What the CTC Is
The Common Transit Convention (CTC) is an international treaty that allows goods to move under customs control between contracting parties on a single transit declaration — without paying duty or VAT until the goods reach their final destination.
Without the CTC, every border crossing would require a separate import or transit procedure. With it, a truck can leave a factory in one country and clear customs at a warehouse hundreds of miles away, in another customs territory entirely.
Who Is In the CTC
As of 2026 the contracting parties are:
- The European Union (treated as a single customs territory)
- EFTA states: Iceland, Liechtenstein, Norway and Switzerland
- The United Kingdom
- Türkiye
- North Macedonia
- Serbia
- Ukraine
A movement can start in any contracting party, cross any others as offices of transit, and end in another contracting party. Russia, Belarus and most of the Western Balkans are not parties.
What the CTC Does
Three things matter in practice:
- One declaration covers the whole journey. Rather than lodging entries at every border, a single T1 or T2 covers all the legs.
- Duty and VAT are suspended. No money changes hands until the goods are cleared at destination.
- A single guarantee covers the risk. Your CGU works across all CTC territories.
Authorised Statuses That Speed Things Up
Inside the CTC there are simplifications that reduce friction further:
- Authorised Consignor. You can start transit movements at your own premises rather than presenting goods at an office of departure.

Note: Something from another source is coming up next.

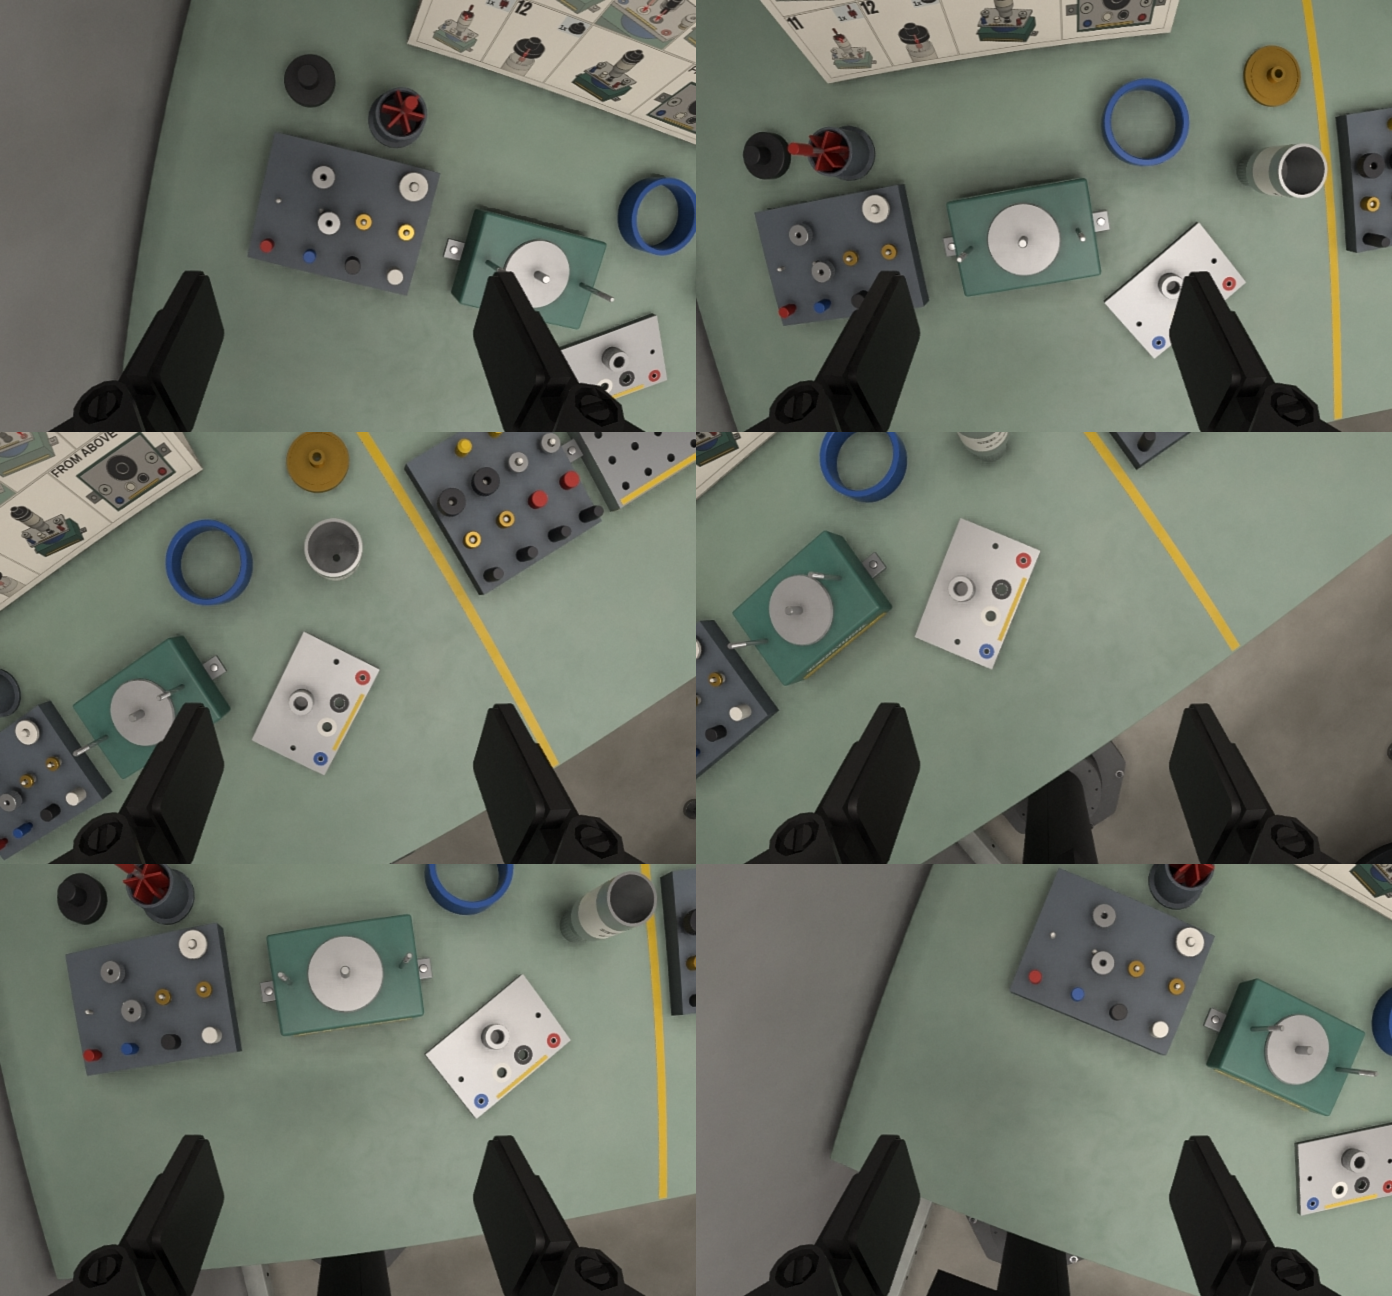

- Authorised Consignee. You can end movements at your warehouse — the goods do not have to be presented at an office of destination.
These authorisations require a clean compliance record and a proven set of internal controls, but they materially reduce delays and trips to the customs office.
A Worked Example
A Turkish manufacturer sells goods to a UK importer, via a Polish forwarder:
- The forwarder lodges a T1 in Türkiye for the UK destination.
- The truck crosses Bulgaria, Romania, Hungary and Germany as offices of transit. No new declarations are needed.
- The goods arrive at a UK Authorised Consignee warehouse. The movement is discharged.
- UK import customs clearance is then done at the same warehouse.
One transit declaration. One guarantee. Multiple borders. That is the value of the CTC — when it is set up and run correctly.